A RECENT story about a Good Samaritan who was viciously attacked online after helping out a sick neighbour has revealed the personal consequences of fake news.
Usage of the term – popularised by US President Donald Trump – has risen 365% since 2016, and when focused on a single person, fake news can have a damaging impact.
This shocking incident, reported in the Olive Press, saw an innocent man publicly shamed for apparently ‘abandoning’ two dogs in a supermarket car park.
The shocking part is that, far from dumping the pets which belonged to his neighbour, he collected them just minutes after making them wait outside.
This series of events was made possible thanks to a busybody with a keyboard who slammed the innocent man on Facebook where she posted a picture of his car and called him a ‘son of a b****’.
Police were even notified, tracking the accused man to his home where they discovered…two happy-as-Larry dogs, both microchipped and expertly trained.
The doggie debacle is just one cause and effect of the lies spread online.
Twitter was caught up in controversy in April after the parents of little Julen who died down a Malaga well were targeted by fake news.
The grieving mum and dad are fighting a court case against three social media users. If found guilty of inflicting ‘degrading treatment’ they could be jailed for up to two years.
On a wider scale, Facebook has been accused of allowing Russian-backed posts on its site to reach 126 million Americans during the 2016 US election campaign while Cambridge Analytica, a consultancy firm hired by Trump, was found to have harvested details from millions of profiles.
But this year Mark Zuckerberg’s €4.2 billion company hit back, pointing to research that found the amount of fake news spread through its platform had declined dramatically.
It claimed that since 2016 there had been a 75% decrease in the amount of fake news viewed by Americans.
The site insists it is ‘working to fight the spread of false news’ which it says is ‘harmful’ to the community.
But what actually is fake news? Well, that depends who you listen to.
Trump would tell you it was anything written by CNN, The Washington Post, The New York Times and maybe even the Olive Press.
Named as their word of the year in 2017, the Collins Dictionary defines the phenomenon as: ‘false, often sensational, information disseminated under the guise of news reporting’.
The key word here is ‘reporting’, implying that news organisations have a responsibility to deal with fake news.
So what is the role of journalists here? And are newsrooms still the last bastion of truth?
Local papers, like the Olive Press, have a responsibility to disseminate true information to their readership.
From a newspaper’s perspective, that is both a long-term strategy and one which achieves the main job of a local newspaper – serving the community.
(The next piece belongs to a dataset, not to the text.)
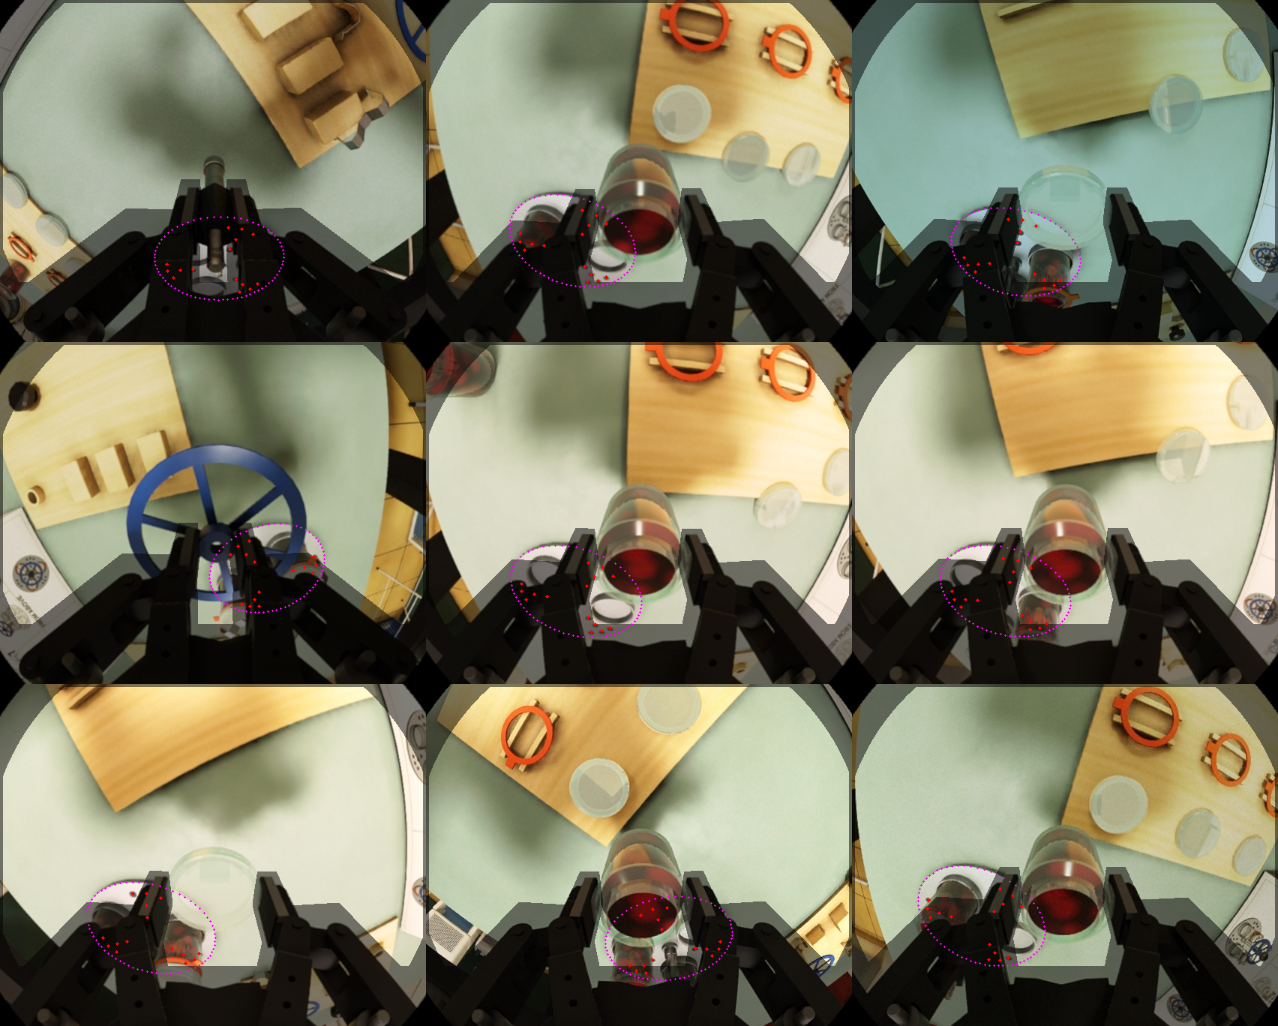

In a race to the top … or to the bottom … other local newspapers which shall remain nameless, actively promote false material on their platforms.
This is something which the Olive Press is equally active against, as it not only dangerously misinforms the public but facilitates a decline in quality journalism.
A recent example of this spread of falsehood comes from another local paper’s online story that claimed police in London had warned against people speaking Spanish in public, following a rise in hate crime.
‘A new warning has been given by police officers to those who speak Spanish on their mobile phones’” the article claimed.
When the Olive Press contacted the City of London Police, British Transport Police and the Metropolitan Police to clear up the claims, all three forces categorically denied issuing such a statement, commenting that ‘no police force’ would have warned against speaking Spanish in public.
This recent example is typical of how the Olive Press operates and investigates.
We receive information, we fact-check, we report.
From time to time, the press does get things wrong. But where fake news is concerned, in this newspaper it’s a non-starter.